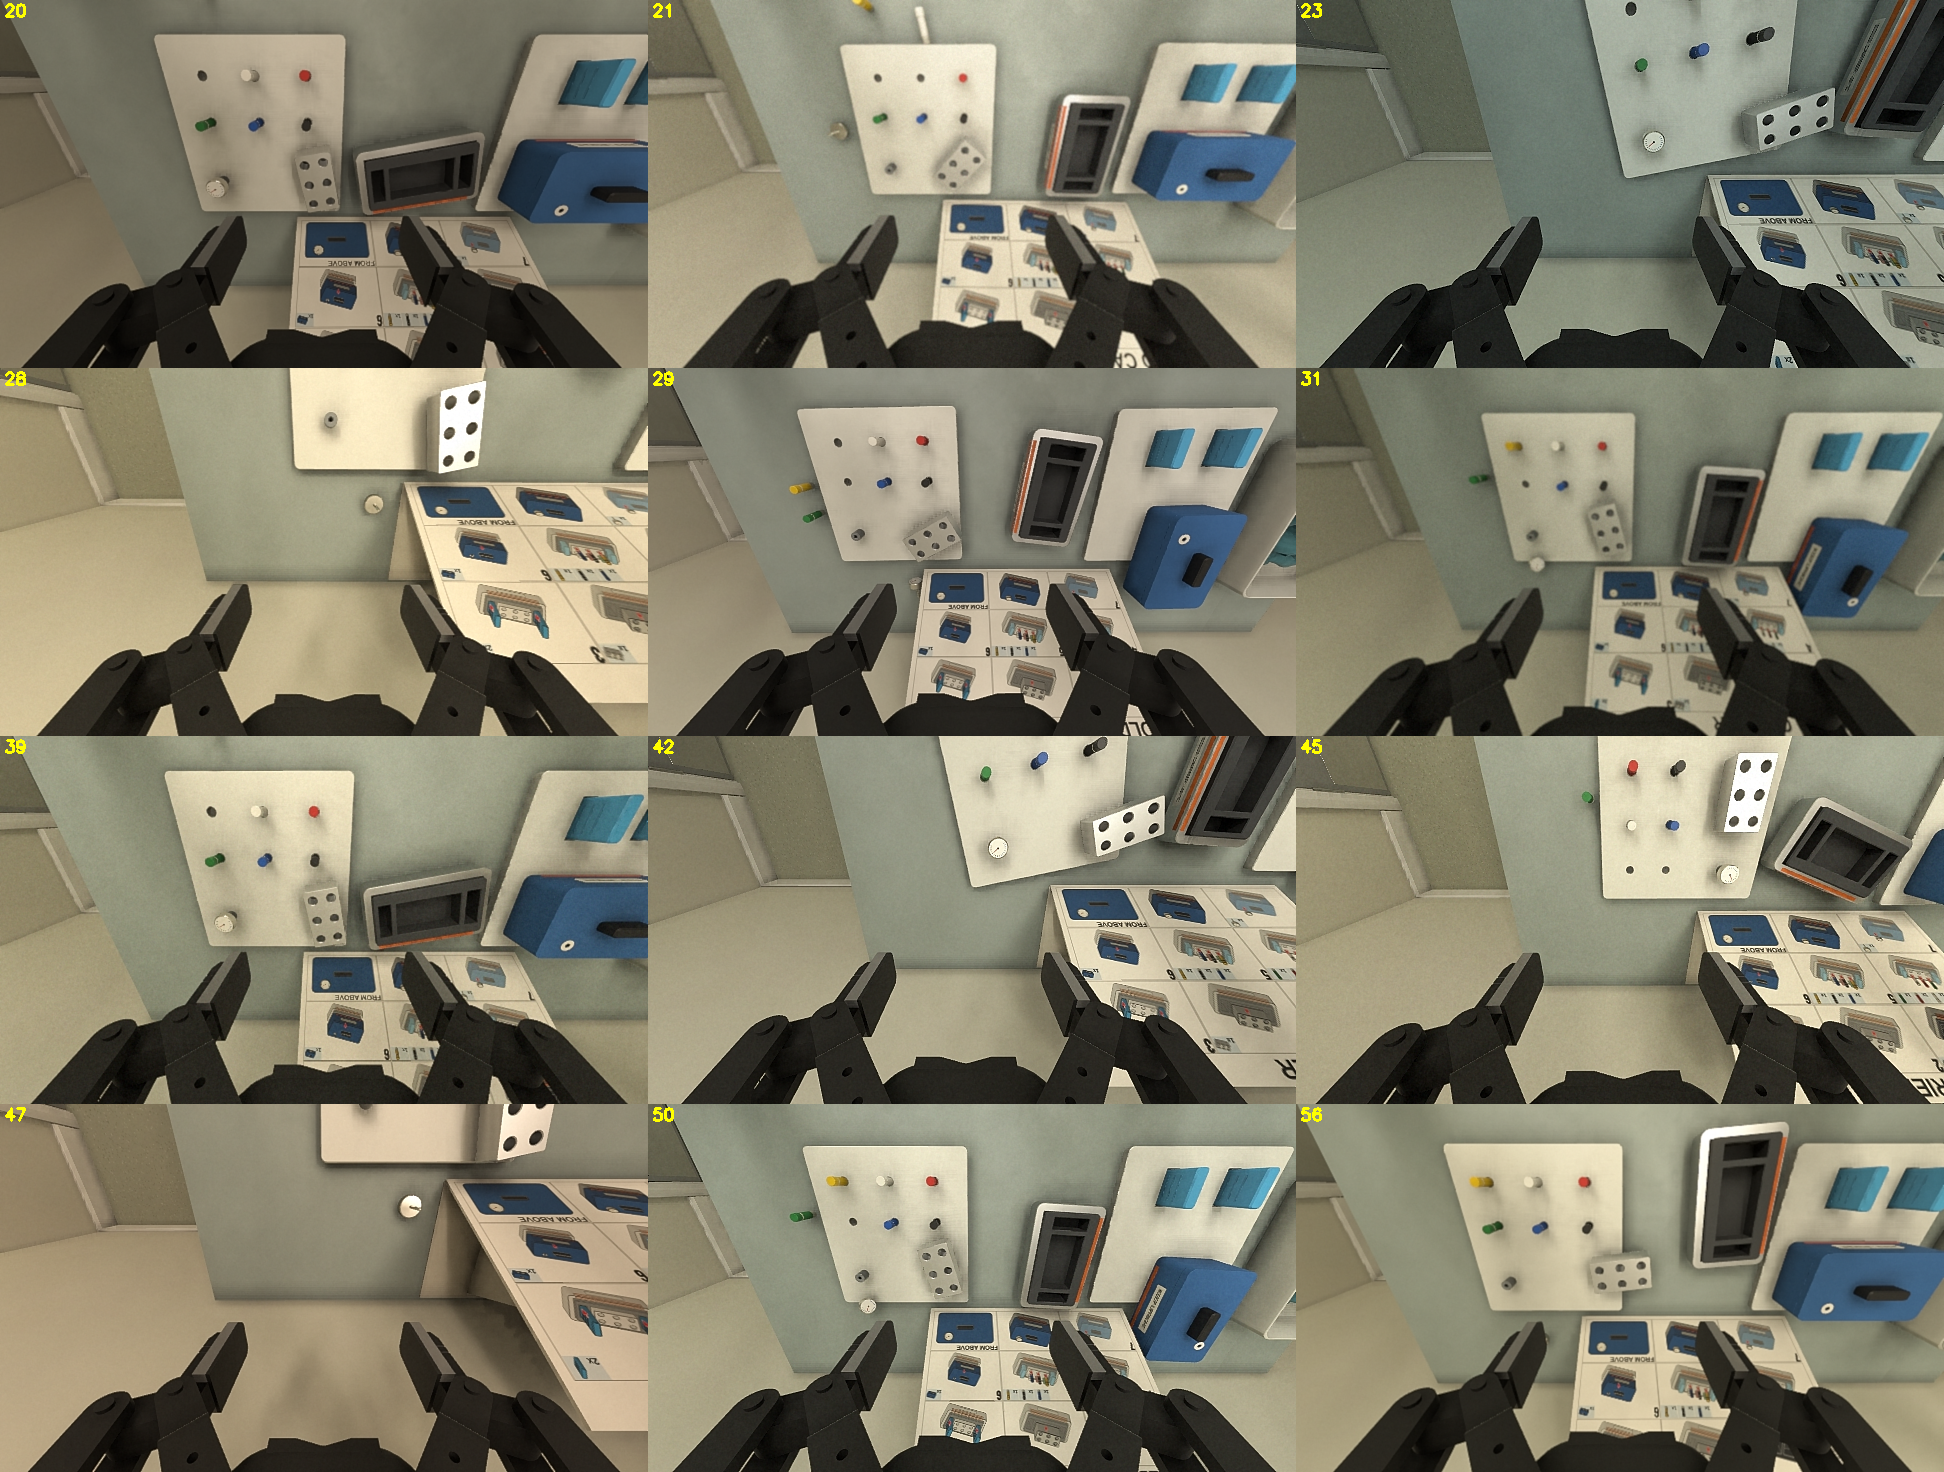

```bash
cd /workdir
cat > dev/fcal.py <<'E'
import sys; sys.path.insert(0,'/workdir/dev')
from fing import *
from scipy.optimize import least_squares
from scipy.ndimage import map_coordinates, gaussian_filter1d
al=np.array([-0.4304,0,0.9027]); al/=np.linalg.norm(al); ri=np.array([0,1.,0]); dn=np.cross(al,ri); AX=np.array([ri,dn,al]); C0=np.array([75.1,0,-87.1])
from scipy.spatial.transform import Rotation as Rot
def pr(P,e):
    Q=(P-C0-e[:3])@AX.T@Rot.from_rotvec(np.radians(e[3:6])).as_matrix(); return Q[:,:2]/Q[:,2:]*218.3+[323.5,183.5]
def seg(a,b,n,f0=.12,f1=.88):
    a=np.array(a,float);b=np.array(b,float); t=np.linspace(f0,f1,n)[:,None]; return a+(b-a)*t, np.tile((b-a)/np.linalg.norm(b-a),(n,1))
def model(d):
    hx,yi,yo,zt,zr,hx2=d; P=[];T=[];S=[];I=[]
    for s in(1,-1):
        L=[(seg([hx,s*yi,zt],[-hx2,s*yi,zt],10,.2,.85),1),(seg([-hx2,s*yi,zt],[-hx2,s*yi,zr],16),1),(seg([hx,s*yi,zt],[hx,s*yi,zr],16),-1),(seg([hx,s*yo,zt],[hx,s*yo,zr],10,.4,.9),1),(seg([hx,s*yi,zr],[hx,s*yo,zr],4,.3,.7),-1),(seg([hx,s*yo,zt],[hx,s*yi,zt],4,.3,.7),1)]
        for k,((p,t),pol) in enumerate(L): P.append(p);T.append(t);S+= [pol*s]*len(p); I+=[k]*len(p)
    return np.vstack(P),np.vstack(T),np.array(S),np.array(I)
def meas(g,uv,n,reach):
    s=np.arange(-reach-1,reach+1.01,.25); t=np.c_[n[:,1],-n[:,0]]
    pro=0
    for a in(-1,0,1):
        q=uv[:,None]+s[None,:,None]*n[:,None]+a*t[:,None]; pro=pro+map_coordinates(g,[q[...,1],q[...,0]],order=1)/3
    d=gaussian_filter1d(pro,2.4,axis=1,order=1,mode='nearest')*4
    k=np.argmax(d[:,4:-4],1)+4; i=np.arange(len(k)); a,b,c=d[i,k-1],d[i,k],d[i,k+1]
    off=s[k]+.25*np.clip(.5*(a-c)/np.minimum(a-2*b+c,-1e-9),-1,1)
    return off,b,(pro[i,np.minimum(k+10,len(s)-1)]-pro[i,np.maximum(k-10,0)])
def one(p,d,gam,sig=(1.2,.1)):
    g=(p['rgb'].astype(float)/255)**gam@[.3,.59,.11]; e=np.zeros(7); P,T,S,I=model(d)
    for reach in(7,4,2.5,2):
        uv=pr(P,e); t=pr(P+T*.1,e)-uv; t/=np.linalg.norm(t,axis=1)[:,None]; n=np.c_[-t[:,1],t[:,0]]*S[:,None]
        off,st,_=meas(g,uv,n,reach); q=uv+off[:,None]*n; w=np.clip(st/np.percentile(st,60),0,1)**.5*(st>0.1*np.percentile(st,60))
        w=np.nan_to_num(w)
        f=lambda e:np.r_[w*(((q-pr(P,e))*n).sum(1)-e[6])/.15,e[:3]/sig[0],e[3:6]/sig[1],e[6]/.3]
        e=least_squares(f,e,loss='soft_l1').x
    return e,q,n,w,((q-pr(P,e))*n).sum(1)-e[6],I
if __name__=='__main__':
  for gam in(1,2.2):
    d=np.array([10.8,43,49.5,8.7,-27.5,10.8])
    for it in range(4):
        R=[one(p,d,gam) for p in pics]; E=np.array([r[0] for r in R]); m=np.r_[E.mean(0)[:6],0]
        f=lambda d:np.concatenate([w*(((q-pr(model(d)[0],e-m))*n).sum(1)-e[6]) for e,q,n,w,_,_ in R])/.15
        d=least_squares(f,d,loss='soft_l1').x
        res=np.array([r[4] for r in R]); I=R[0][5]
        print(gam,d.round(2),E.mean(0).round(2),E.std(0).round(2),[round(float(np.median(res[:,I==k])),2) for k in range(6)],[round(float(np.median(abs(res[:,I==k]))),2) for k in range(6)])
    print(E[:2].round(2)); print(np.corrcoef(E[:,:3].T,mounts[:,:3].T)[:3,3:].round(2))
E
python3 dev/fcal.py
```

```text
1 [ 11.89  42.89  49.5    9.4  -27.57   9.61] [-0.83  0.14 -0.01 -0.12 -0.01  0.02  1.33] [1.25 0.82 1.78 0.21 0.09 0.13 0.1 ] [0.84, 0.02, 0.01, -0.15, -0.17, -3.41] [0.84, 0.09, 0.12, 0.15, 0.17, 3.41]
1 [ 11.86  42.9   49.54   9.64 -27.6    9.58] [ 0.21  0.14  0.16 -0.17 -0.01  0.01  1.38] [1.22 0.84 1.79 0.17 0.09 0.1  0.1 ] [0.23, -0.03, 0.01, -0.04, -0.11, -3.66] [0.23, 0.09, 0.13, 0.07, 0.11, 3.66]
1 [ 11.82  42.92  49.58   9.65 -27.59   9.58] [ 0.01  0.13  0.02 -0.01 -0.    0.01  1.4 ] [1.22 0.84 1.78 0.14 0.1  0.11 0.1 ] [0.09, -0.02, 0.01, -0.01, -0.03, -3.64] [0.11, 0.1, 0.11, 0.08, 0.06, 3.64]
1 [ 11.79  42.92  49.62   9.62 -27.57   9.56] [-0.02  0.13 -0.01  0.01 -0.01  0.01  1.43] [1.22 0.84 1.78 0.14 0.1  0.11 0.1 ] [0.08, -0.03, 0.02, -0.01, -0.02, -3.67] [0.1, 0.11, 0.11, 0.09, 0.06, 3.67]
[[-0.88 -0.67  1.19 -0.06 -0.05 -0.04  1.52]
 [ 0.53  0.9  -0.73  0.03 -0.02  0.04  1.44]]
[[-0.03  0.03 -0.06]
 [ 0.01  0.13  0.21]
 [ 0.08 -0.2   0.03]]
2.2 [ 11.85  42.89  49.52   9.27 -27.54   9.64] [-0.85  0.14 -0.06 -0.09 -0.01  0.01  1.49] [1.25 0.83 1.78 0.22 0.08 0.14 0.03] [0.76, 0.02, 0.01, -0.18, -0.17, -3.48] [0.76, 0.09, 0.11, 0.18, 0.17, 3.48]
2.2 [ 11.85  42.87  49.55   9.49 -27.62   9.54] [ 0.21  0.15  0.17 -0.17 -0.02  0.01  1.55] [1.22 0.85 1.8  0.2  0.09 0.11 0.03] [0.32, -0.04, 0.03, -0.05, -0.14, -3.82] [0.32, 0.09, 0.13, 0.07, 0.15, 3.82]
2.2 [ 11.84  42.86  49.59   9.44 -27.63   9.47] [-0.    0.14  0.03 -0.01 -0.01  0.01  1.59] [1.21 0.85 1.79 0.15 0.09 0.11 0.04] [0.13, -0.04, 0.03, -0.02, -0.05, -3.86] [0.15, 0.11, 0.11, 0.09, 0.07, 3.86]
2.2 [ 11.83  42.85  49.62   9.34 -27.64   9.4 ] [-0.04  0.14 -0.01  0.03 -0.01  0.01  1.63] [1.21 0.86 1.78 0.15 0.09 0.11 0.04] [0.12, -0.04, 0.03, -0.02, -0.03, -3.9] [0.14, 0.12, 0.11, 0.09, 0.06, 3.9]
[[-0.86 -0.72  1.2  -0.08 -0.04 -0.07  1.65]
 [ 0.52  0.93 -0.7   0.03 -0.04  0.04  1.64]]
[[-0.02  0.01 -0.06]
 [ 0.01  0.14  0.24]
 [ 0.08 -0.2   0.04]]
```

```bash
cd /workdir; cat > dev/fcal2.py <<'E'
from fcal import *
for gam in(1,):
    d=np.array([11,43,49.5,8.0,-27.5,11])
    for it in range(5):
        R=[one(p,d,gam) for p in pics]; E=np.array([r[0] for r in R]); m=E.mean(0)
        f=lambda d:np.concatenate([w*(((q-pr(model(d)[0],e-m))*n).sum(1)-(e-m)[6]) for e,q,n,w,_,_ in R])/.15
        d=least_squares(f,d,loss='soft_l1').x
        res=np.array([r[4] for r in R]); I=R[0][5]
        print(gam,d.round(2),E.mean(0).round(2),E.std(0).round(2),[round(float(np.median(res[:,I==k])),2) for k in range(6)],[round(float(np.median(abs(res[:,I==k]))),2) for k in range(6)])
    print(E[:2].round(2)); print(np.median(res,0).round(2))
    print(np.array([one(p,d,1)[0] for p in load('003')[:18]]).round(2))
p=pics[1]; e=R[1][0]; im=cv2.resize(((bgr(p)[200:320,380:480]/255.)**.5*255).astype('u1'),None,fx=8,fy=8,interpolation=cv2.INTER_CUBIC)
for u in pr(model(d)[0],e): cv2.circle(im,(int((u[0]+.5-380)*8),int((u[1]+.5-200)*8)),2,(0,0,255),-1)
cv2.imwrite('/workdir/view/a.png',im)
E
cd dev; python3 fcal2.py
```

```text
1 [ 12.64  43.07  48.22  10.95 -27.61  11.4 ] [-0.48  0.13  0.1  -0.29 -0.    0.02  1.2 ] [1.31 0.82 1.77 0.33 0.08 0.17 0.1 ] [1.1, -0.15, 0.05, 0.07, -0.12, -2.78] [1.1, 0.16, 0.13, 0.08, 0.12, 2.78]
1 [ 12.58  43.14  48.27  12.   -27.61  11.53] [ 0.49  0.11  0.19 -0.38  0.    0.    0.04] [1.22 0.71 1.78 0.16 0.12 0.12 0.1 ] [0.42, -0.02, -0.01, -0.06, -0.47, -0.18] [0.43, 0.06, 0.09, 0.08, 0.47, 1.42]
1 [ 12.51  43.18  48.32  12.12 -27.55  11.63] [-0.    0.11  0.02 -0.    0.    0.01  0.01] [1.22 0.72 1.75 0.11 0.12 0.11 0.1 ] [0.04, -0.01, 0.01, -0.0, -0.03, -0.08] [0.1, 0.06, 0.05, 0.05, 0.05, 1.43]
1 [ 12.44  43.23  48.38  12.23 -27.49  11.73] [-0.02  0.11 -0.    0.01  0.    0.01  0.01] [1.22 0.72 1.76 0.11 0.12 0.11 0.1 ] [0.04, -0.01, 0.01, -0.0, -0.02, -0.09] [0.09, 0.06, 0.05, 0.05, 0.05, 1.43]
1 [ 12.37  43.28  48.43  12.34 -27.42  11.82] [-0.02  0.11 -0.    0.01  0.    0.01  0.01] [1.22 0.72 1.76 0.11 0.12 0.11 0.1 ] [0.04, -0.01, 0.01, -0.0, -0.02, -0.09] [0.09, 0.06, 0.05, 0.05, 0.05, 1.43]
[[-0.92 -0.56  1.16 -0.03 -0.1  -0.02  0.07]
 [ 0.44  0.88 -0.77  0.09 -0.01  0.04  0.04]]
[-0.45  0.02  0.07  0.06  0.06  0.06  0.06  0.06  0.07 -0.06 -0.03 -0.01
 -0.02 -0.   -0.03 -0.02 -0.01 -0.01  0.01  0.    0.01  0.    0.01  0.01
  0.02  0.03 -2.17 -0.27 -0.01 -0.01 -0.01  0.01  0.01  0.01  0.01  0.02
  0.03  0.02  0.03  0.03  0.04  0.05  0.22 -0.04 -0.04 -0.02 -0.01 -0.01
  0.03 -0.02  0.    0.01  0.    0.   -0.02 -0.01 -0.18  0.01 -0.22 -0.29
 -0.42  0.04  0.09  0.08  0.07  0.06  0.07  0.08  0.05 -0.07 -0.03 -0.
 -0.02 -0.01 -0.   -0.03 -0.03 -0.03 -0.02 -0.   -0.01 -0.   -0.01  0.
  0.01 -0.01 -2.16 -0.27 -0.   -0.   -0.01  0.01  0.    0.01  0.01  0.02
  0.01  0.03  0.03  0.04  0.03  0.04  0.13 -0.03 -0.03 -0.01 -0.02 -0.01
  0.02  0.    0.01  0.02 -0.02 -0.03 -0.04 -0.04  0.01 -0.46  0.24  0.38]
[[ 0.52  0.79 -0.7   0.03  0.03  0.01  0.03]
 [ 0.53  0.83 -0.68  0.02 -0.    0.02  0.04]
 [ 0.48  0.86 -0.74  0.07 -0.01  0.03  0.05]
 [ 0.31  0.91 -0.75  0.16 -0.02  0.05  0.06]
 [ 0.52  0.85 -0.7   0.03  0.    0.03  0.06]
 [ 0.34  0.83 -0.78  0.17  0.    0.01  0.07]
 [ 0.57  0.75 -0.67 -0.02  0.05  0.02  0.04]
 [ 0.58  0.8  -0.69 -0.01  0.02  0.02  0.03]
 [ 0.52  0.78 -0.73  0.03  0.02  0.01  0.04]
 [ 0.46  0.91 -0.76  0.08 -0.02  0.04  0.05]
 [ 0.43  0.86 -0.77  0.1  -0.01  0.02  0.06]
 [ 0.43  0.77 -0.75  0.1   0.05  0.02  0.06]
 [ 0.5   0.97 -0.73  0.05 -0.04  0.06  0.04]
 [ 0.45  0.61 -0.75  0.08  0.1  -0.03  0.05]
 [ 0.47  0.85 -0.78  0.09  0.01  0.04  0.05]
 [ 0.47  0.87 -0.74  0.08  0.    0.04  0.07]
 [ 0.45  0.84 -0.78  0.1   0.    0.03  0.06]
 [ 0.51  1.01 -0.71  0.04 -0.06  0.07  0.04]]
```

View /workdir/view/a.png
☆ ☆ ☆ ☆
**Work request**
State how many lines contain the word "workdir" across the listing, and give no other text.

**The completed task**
5